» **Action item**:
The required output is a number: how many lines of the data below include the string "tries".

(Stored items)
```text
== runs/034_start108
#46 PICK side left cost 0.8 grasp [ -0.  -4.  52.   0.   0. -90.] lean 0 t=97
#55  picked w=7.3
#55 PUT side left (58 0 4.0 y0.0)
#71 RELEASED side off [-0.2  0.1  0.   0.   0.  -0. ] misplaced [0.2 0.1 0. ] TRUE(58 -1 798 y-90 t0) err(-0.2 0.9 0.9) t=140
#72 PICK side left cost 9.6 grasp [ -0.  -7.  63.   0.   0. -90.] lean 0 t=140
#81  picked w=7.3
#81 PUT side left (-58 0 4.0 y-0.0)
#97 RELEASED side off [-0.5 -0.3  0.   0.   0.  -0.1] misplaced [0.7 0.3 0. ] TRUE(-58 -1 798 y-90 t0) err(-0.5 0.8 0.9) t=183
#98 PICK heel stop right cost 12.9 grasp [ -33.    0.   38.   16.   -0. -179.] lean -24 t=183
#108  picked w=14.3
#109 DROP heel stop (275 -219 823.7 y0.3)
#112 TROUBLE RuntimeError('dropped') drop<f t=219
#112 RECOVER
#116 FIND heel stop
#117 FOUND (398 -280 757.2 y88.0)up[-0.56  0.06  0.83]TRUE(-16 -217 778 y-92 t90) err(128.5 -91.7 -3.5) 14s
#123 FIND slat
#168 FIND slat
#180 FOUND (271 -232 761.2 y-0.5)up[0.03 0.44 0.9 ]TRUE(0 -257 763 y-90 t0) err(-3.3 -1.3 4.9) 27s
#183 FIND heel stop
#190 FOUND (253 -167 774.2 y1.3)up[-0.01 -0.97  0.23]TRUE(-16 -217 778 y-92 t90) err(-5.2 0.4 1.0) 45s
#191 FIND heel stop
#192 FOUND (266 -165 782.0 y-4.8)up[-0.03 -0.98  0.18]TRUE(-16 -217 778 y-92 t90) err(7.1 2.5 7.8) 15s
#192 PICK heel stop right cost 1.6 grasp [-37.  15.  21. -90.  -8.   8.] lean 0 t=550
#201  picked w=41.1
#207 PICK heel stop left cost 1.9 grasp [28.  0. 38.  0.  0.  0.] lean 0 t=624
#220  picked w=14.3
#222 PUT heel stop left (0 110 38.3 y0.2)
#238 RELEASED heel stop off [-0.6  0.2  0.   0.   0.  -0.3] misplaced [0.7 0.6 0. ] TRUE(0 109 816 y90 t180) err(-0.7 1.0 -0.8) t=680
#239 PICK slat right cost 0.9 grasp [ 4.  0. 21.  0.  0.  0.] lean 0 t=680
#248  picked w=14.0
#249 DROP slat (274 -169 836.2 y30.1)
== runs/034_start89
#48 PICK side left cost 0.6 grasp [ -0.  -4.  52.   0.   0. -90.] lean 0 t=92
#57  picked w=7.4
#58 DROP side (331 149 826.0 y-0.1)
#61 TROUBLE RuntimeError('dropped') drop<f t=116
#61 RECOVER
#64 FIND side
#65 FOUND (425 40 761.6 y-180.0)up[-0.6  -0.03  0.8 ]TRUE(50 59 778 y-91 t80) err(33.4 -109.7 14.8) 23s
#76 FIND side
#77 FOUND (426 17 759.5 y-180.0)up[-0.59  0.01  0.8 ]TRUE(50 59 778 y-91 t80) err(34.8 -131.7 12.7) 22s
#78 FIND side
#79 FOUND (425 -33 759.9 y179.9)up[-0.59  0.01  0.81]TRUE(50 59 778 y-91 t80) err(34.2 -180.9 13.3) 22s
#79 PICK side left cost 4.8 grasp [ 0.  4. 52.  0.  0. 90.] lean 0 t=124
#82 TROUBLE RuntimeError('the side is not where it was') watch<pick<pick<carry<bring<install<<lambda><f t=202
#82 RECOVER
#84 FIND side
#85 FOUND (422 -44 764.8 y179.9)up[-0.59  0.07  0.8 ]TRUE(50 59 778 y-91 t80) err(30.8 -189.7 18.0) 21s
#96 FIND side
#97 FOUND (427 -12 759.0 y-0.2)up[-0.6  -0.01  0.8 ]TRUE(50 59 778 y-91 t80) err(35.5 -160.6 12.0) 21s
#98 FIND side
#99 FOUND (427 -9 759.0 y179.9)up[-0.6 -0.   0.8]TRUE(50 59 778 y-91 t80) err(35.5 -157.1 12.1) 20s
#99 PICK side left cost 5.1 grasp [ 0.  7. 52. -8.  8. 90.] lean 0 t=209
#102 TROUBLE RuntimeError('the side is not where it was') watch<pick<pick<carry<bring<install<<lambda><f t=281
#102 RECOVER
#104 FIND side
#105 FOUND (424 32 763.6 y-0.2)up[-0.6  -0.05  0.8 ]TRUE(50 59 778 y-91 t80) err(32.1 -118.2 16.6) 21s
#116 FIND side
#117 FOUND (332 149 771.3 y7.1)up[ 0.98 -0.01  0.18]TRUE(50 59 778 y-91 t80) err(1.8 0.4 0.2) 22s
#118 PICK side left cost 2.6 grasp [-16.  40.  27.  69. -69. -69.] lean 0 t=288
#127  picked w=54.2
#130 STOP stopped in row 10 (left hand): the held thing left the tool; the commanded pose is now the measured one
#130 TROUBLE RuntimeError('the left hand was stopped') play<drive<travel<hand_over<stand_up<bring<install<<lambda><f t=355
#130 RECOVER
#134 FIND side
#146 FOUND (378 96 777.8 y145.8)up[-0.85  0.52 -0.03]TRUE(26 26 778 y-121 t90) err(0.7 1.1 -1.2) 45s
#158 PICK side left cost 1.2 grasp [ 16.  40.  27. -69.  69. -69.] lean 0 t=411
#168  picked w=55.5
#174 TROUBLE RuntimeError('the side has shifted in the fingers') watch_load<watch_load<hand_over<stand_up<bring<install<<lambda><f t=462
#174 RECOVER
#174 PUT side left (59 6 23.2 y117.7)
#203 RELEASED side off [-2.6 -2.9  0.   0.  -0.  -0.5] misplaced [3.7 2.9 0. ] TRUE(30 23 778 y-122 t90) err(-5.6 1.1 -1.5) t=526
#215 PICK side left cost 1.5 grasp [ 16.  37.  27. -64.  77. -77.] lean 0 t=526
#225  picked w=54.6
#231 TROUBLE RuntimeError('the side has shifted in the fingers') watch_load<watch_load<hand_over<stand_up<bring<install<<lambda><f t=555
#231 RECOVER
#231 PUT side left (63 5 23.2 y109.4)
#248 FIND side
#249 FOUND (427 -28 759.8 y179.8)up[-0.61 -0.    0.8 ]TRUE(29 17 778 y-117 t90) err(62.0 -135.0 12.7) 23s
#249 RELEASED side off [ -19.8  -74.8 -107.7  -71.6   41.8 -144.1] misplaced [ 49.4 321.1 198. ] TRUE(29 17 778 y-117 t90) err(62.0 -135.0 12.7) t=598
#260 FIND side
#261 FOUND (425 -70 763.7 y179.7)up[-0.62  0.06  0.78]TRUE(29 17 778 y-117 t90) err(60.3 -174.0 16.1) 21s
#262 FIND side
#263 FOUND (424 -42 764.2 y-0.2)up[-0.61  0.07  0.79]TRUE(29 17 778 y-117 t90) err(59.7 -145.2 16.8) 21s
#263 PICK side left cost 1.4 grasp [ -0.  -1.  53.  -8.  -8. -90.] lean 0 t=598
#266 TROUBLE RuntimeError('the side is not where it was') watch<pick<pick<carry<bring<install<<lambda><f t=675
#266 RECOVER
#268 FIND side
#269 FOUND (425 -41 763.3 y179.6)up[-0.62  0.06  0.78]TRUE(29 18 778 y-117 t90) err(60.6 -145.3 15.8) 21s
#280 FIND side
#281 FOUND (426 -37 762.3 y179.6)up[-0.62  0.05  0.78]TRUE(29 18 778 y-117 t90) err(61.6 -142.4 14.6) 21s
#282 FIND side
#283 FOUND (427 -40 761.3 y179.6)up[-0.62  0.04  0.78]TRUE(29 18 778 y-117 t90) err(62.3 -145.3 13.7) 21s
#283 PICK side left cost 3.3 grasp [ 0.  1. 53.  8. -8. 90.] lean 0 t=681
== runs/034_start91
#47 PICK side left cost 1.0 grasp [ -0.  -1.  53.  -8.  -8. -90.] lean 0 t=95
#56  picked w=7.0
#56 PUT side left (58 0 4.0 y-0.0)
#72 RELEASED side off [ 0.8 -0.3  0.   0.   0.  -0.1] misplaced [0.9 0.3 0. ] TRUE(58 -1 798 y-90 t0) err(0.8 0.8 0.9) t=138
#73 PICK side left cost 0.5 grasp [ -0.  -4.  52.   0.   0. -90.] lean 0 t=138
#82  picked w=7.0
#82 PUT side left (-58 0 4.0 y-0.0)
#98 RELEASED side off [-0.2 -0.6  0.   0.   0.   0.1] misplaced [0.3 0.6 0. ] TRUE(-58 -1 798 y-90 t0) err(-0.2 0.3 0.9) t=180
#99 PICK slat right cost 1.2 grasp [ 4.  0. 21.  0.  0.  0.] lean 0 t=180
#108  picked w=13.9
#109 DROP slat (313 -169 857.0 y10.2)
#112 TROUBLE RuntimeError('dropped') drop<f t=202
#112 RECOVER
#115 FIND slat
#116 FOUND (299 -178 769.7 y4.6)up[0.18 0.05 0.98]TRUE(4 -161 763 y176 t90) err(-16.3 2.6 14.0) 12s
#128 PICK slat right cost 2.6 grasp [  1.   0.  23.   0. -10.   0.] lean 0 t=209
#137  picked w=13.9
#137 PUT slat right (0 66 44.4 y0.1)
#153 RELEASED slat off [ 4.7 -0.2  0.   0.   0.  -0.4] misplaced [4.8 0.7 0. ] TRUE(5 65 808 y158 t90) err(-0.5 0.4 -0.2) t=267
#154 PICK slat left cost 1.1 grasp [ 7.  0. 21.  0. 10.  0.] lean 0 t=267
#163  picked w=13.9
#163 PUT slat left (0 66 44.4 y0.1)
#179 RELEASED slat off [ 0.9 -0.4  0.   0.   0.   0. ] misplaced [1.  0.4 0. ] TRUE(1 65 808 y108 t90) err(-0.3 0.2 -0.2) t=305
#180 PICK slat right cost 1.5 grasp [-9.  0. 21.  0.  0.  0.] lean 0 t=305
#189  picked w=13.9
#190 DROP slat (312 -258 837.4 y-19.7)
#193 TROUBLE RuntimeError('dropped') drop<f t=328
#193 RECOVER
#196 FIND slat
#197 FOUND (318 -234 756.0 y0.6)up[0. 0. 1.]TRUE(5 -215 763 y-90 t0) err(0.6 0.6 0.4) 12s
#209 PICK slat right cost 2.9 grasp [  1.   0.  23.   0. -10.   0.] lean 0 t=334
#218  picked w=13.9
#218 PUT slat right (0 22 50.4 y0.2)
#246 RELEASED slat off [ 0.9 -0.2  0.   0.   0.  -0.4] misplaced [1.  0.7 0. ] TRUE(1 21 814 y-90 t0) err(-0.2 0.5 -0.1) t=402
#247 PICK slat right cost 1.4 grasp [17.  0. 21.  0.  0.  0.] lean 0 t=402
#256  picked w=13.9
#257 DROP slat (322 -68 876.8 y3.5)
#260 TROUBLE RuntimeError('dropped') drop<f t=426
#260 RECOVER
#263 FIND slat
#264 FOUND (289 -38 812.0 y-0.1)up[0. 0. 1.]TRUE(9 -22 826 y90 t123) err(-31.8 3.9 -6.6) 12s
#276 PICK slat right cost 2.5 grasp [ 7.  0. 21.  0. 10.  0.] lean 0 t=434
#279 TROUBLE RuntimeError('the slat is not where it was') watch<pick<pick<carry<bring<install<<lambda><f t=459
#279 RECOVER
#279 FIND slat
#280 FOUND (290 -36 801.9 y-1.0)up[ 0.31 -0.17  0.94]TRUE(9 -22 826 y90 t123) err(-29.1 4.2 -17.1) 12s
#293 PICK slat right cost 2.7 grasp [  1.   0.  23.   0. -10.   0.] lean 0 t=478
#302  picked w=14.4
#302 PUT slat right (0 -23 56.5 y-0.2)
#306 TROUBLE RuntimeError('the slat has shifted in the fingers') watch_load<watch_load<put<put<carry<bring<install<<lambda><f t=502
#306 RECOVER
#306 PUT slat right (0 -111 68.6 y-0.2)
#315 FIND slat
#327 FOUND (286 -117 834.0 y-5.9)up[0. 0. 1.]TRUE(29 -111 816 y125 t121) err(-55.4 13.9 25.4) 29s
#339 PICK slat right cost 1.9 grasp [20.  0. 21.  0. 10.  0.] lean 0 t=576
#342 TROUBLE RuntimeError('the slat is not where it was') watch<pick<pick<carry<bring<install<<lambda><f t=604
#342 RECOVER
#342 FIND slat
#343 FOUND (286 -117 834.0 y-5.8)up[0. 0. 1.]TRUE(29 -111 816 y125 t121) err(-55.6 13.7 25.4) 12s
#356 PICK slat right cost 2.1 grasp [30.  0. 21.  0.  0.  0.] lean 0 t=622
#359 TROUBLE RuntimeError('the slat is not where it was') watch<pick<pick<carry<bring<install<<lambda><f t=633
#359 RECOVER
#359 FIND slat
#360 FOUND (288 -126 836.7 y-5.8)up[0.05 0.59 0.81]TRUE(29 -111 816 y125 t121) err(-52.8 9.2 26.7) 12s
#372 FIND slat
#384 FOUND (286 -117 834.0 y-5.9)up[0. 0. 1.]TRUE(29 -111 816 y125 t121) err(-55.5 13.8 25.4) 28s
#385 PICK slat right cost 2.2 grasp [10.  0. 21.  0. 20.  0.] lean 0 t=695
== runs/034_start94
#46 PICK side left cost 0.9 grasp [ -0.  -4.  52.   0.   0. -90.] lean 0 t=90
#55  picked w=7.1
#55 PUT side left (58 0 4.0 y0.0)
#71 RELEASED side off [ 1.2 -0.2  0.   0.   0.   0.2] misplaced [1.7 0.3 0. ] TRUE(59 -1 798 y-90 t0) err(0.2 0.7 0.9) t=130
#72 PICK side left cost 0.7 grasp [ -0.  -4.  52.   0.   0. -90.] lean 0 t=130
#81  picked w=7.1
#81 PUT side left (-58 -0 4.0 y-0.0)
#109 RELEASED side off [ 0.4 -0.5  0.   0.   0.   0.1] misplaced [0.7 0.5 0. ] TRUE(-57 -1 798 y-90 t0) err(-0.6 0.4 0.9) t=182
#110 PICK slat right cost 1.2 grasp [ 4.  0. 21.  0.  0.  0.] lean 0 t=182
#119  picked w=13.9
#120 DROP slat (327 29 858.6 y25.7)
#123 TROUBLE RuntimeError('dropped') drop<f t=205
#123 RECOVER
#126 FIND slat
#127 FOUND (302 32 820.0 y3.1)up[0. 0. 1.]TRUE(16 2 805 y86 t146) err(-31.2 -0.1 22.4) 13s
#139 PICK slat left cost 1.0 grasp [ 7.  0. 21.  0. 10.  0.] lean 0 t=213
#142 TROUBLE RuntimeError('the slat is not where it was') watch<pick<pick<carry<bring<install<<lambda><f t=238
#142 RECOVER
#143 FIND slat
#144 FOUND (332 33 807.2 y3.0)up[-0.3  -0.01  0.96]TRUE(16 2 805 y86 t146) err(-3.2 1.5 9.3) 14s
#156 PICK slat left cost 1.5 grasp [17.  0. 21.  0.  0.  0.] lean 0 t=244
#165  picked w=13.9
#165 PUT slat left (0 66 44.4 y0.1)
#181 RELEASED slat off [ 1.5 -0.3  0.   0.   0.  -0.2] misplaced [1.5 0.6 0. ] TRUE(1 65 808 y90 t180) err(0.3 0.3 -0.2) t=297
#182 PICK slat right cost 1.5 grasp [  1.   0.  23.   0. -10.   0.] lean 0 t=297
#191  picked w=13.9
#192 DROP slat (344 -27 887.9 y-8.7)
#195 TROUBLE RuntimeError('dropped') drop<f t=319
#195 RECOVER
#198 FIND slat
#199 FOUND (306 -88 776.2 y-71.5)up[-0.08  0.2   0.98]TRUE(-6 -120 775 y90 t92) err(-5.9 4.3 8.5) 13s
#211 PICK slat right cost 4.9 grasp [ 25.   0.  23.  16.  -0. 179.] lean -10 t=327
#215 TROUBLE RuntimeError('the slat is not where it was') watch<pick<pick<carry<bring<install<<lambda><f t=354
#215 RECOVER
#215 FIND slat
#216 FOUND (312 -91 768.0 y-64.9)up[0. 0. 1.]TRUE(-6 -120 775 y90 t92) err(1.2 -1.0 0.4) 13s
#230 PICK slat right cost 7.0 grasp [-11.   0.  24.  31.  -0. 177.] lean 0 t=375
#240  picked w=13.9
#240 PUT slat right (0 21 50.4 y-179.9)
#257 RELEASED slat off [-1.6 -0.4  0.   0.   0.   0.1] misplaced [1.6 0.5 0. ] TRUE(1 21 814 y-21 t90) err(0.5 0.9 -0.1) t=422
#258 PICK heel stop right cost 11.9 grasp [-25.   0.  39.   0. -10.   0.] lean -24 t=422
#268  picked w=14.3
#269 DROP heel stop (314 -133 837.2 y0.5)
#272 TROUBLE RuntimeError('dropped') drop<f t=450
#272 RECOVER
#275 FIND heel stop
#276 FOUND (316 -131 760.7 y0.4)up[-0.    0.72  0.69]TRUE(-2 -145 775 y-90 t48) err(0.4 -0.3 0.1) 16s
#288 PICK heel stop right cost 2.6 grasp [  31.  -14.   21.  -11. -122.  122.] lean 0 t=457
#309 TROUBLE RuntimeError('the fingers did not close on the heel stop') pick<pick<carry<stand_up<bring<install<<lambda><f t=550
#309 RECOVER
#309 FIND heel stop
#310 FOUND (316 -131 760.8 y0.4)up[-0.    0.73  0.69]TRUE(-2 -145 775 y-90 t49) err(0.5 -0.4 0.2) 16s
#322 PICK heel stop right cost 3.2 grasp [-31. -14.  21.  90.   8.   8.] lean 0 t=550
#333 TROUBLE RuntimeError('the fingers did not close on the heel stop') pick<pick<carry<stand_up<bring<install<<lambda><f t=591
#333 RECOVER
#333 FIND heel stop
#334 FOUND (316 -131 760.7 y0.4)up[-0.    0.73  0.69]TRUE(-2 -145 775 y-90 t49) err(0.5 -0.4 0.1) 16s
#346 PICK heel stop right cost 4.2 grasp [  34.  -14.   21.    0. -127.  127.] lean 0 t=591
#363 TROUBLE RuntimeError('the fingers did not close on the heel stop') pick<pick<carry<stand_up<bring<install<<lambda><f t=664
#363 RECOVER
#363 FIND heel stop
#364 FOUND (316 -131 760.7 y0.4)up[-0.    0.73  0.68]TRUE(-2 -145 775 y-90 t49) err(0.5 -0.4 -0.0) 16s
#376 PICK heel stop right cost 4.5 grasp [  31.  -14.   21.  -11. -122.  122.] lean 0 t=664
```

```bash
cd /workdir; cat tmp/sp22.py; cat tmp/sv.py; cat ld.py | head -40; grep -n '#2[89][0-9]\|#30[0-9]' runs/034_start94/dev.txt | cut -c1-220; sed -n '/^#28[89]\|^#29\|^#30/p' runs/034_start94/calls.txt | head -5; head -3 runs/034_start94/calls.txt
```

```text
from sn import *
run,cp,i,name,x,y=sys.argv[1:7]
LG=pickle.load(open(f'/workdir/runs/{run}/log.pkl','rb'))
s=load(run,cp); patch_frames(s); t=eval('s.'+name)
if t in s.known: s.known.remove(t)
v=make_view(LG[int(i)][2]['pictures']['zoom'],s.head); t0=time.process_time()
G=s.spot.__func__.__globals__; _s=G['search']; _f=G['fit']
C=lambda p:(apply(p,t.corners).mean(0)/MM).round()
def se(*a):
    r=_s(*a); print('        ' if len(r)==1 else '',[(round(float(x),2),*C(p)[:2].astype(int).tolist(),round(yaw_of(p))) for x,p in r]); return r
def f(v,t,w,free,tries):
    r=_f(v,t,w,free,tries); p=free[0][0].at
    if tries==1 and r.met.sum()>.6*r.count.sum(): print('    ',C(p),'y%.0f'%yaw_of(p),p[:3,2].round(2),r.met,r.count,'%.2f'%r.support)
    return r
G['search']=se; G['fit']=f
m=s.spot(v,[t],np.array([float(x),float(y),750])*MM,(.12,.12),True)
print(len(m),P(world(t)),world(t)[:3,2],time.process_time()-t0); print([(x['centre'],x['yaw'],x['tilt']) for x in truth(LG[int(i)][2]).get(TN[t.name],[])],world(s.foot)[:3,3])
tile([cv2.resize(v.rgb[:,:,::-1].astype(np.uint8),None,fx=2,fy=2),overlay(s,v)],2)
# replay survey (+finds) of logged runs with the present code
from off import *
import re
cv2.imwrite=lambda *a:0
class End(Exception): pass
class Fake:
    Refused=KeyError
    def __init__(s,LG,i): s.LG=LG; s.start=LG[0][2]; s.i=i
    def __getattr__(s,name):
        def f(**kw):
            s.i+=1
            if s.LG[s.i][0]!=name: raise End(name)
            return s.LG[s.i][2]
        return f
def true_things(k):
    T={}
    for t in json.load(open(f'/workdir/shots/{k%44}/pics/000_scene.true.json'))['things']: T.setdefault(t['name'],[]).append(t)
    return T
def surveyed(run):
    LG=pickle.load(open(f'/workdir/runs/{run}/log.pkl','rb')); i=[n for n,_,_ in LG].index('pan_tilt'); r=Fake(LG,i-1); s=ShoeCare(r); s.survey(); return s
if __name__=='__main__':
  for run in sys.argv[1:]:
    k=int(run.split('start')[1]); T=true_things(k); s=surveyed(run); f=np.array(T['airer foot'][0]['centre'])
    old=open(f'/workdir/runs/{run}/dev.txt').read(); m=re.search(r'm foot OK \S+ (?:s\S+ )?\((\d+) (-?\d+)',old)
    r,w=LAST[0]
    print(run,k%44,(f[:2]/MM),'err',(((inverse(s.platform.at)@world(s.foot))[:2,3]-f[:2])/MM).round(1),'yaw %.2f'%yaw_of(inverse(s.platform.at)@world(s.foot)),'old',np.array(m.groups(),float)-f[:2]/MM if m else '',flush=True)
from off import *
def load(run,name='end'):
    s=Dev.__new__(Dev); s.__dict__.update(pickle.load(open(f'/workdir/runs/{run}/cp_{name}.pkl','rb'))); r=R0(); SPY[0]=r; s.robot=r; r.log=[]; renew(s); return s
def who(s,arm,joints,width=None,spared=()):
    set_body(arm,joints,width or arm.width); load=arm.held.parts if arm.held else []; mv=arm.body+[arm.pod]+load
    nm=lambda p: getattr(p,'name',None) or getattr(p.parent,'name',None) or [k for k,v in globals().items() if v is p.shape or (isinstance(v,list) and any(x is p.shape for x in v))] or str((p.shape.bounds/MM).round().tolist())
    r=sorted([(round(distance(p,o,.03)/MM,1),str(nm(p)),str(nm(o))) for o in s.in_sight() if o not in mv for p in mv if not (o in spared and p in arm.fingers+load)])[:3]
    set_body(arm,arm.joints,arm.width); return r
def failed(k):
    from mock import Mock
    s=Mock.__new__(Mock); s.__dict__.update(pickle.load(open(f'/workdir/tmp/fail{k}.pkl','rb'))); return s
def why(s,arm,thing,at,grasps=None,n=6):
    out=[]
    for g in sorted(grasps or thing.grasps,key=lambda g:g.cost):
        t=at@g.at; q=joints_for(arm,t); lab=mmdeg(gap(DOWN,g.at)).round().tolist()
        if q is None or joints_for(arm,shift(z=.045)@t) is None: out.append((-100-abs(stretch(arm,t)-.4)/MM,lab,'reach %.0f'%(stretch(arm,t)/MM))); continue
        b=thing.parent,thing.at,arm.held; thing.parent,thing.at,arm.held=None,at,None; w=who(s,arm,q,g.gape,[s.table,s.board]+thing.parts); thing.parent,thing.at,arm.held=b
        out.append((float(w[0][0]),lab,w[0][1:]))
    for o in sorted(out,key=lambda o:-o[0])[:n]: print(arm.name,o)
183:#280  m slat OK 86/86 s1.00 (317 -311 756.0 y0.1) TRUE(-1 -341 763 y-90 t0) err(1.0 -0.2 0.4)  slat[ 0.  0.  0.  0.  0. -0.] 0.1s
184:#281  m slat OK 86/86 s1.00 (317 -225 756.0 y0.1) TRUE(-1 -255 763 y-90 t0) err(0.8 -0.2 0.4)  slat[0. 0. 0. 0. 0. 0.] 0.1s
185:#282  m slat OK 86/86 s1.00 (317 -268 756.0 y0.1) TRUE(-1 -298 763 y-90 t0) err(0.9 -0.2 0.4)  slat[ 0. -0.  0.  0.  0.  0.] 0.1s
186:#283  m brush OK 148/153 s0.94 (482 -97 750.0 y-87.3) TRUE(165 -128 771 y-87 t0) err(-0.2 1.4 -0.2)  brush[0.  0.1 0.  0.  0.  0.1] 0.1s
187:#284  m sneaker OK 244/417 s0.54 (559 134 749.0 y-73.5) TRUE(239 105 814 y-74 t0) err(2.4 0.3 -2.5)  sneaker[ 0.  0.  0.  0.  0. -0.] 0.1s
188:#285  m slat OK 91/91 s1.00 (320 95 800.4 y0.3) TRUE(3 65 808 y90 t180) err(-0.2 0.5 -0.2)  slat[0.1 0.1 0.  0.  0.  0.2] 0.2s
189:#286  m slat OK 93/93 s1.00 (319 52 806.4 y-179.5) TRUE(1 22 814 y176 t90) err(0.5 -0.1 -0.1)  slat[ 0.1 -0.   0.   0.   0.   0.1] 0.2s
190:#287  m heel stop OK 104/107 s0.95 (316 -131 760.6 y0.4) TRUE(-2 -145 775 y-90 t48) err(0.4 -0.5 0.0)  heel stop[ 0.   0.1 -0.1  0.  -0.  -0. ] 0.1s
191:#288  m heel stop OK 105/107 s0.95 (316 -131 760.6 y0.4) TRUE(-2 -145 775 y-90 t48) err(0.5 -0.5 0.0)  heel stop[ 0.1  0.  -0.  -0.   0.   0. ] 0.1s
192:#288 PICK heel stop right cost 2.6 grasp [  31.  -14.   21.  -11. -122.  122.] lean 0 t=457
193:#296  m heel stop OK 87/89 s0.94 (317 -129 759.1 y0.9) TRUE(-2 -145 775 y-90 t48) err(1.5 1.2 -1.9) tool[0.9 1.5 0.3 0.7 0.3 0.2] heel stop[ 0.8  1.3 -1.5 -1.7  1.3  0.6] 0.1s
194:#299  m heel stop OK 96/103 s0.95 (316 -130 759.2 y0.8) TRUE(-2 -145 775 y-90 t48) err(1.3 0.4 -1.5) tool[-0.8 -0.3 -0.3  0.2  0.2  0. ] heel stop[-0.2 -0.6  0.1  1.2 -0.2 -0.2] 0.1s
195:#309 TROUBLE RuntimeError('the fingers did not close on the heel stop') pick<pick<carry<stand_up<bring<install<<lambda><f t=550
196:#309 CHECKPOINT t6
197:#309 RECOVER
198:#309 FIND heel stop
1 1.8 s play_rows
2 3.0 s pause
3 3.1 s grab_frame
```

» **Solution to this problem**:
3